Downtown Bishkek, Kyrgyzstan—cheapest city for ex-pats      Photo: Intergelpo

If you've ever thought of living or working in Europe (and which of us hasn't at some point, even those who live in a different part of Europe) have had to consider two important questions: First, obviously, legal permission to stay, and second, Can I afford it?

Depends on where you want to live. According to Mercer's, a U.S.-based consulting firm that advises companies on overseas employee issues, Zurich is the most expensive European city for expats and No. 3 in the world, even though the U.S. dollar has strengthened against the Swiss franc recently.

Among the cheapest European expat cities on the list, five were in Germany (Leipzig, Nurnberg, Stuttgart, Hamburg and Dusseldorf), two in Spain (Madrid and Barcelona, both of which dropped sharply this year), along with Lyon, France, Lisbon and Belfast.

Zurich, Geneva (#5) and Bern (#9) were the only two European cities to make the "10 most expensive" list. The others, in order from most expensive, were Luanda, Angola (where prices are cheap but security is expensive); Hong Kong; Singapore, Shanghai, Beijing, Seoul and N'Djamena, in Chad. Tokyo and London were 11 and 12, and New York 16.
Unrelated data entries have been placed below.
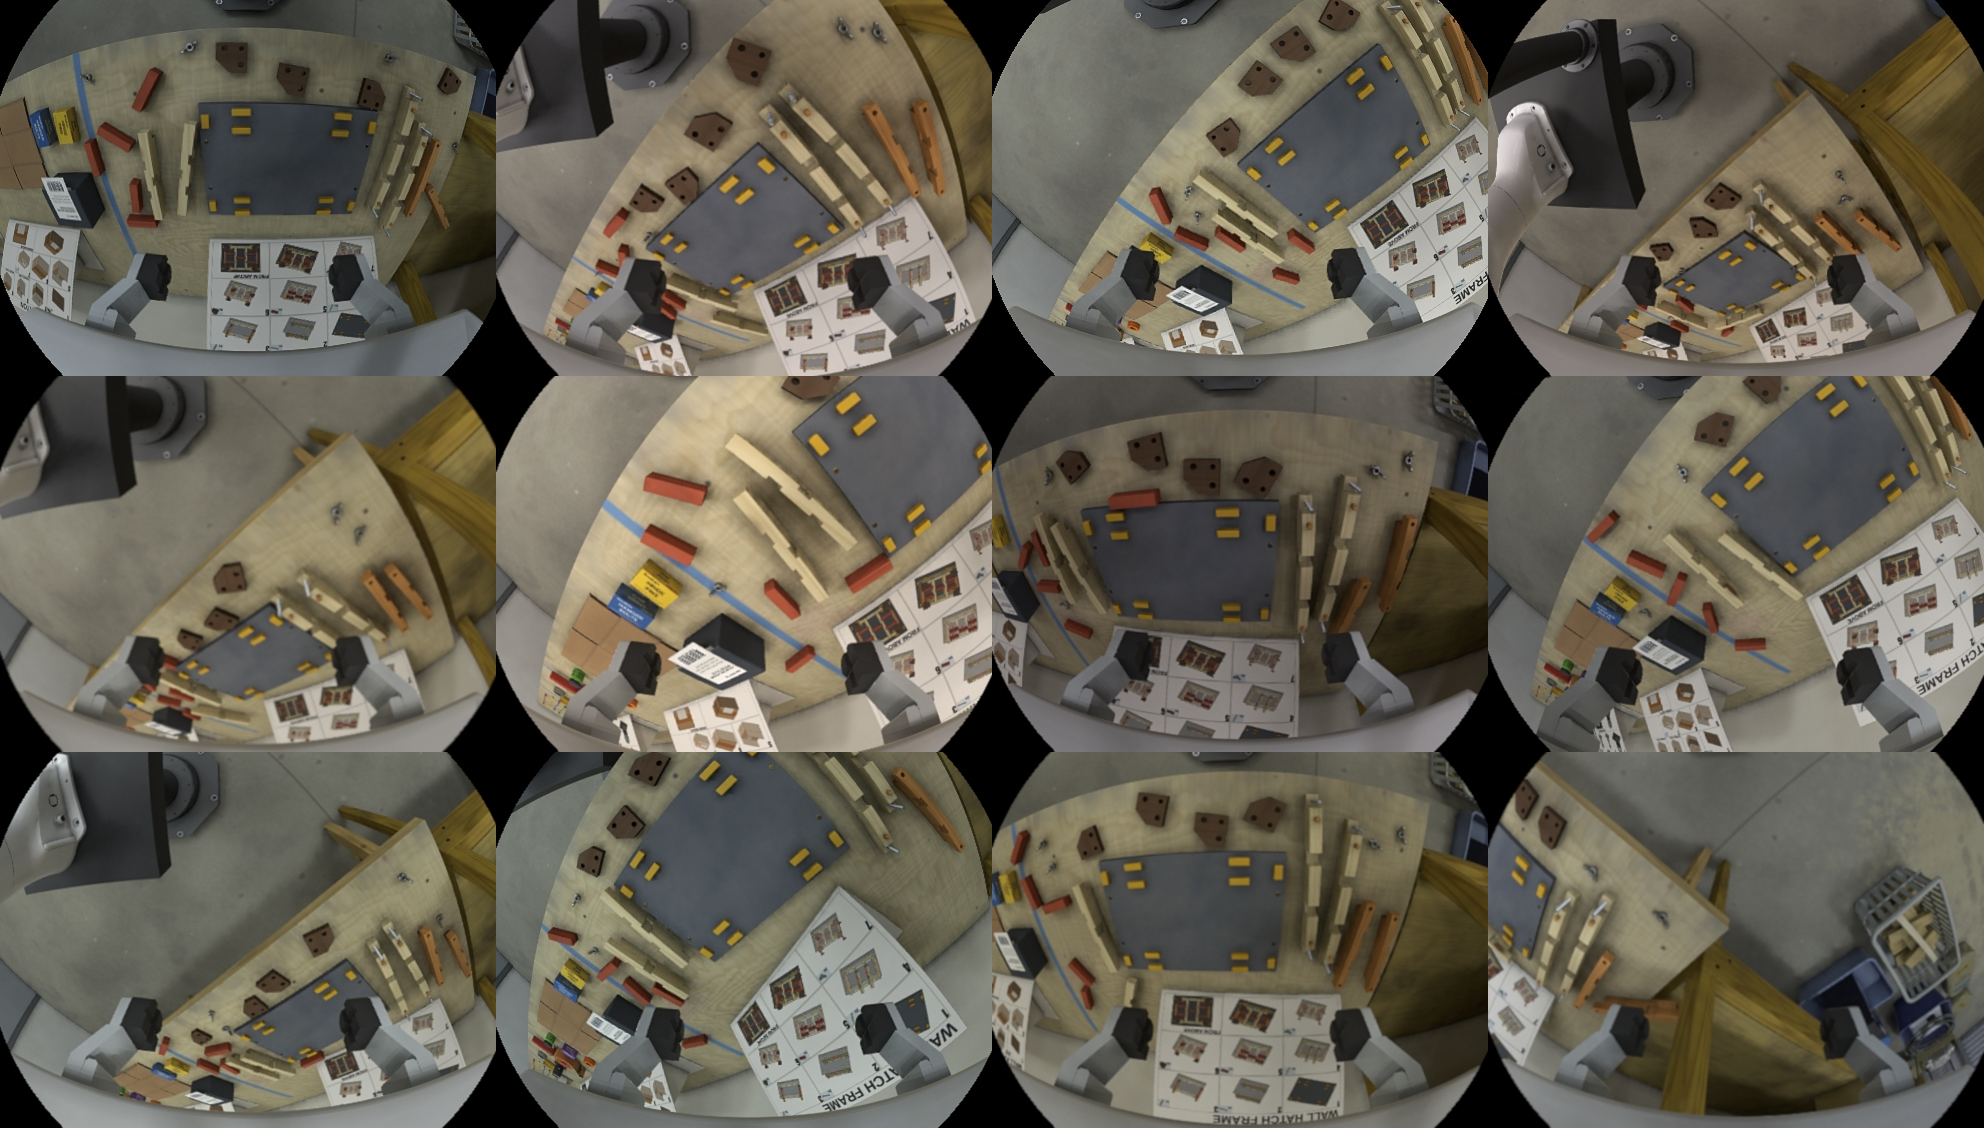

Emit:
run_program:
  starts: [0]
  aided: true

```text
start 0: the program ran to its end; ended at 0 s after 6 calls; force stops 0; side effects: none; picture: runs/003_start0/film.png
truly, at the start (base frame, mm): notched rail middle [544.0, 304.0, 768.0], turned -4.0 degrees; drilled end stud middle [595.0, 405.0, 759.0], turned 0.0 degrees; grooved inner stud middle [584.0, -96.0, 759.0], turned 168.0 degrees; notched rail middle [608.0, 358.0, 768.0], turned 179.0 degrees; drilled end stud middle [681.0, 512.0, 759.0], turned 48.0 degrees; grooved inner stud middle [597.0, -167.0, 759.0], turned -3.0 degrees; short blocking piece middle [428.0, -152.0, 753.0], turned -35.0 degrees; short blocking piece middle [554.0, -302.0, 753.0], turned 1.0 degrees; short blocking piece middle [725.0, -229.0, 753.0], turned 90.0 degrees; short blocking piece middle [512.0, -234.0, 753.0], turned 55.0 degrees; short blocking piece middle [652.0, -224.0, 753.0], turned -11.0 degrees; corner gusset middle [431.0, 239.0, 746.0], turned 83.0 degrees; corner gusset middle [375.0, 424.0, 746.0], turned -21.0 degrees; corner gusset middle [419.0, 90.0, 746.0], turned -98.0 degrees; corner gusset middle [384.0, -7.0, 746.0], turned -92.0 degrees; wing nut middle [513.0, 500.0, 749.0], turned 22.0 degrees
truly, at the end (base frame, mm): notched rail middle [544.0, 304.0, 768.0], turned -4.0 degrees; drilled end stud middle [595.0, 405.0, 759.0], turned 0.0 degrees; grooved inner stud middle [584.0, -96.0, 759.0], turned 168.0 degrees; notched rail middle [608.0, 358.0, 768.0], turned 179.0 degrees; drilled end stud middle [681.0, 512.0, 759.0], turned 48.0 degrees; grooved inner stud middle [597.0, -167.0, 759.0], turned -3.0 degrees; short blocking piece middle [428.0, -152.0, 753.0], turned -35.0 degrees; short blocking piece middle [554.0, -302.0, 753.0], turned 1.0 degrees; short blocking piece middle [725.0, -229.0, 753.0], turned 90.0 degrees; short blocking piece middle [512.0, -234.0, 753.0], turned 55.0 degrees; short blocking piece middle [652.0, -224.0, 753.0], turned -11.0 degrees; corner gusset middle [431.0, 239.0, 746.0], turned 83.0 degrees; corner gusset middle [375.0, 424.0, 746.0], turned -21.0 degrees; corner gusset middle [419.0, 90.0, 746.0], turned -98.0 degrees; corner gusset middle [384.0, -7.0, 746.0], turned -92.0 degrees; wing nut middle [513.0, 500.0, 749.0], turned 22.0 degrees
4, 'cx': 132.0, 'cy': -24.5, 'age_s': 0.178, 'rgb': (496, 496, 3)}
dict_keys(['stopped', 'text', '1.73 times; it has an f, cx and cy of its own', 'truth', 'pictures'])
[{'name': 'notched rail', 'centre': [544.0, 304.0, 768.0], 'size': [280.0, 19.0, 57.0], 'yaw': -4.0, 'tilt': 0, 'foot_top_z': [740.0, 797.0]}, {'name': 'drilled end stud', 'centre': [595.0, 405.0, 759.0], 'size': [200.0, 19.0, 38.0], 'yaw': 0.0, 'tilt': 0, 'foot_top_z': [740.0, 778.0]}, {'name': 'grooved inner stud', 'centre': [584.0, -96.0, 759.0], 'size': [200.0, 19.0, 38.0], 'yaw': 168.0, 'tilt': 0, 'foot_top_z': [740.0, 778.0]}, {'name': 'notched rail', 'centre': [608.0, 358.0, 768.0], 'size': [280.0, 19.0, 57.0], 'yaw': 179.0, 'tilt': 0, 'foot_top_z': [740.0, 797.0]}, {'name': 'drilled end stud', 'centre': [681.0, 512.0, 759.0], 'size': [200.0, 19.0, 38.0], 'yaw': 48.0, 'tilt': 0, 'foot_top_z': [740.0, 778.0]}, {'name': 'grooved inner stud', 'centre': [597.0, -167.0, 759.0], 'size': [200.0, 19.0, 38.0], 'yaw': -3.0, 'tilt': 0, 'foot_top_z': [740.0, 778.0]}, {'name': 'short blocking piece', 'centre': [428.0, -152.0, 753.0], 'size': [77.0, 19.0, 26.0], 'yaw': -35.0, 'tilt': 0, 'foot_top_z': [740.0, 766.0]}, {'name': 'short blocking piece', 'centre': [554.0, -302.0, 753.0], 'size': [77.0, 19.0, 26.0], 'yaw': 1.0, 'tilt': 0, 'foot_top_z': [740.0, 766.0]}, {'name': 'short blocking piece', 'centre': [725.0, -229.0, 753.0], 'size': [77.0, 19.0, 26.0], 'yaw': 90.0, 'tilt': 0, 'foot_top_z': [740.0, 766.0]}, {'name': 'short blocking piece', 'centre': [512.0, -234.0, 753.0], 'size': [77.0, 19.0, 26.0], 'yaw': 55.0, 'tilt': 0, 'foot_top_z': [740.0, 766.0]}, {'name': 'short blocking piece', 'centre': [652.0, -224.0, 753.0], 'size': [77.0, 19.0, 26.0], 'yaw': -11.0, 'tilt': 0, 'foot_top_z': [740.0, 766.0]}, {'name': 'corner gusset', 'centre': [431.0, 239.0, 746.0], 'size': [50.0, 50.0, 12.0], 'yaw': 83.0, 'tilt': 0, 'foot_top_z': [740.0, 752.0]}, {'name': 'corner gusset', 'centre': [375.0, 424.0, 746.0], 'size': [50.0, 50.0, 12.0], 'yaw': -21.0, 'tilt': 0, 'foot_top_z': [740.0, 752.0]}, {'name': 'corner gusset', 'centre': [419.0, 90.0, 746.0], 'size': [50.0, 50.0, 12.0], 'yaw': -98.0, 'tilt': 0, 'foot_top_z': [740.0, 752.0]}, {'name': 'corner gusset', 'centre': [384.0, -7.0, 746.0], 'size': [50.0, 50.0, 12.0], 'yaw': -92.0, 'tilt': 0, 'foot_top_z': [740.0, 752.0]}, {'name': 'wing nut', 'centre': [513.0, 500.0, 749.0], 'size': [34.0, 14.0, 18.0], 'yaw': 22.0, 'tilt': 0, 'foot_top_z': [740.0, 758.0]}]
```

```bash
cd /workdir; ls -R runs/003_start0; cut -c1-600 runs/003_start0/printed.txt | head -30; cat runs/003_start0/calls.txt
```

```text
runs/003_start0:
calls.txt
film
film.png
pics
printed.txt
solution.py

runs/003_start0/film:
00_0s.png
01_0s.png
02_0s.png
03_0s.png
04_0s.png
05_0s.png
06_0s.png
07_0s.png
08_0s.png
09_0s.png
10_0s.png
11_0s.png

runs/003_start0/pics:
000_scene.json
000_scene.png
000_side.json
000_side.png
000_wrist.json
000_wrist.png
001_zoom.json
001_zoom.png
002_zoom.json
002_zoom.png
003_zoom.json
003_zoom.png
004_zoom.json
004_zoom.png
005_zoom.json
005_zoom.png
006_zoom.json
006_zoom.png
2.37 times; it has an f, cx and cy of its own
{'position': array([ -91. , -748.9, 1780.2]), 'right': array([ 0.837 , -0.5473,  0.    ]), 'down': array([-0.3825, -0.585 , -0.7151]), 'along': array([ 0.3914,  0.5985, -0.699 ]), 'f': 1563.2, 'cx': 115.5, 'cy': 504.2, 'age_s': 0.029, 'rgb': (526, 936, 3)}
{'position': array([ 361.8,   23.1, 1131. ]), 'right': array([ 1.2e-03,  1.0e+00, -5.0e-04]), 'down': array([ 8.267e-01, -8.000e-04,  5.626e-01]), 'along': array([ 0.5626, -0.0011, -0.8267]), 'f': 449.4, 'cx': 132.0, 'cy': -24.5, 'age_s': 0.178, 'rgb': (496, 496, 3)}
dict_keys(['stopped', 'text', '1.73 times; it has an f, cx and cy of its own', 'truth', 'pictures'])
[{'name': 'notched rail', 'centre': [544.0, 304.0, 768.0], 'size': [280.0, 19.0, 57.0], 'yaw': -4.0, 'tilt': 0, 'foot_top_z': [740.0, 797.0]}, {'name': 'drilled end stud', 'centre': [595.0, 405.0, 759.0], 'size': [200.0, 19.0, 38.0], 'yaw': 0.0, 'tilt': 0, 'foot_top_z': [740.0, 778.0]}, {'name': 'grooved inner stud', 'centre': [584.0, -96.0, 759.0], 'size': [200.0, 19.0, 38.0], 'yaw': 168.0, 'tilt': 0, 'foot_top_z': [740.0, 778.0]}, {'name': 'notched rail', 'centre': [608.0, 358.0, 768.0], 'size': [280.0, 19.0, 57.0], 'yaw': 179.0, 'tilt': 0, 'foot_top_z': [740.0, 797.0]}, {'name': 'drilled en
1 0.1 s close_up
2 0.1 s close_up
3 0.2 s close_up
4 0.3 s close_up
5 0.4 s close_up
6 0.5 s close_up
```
At the low-price end of the 207-city list, from most to least expensive, were Tbilisi, Georgia; Managua, Nicaragua; Cape Town, S.A.; Minsk, Belarus; Skopje, Macedonia; Tunis, Tunisia; Karachi, Pakistan; Windhoek, Namibia and the low-price leader, Bishkik, Kyrgyzstan.

You can read the entire list at Mercer's website. Requires a sign-in, but no fee.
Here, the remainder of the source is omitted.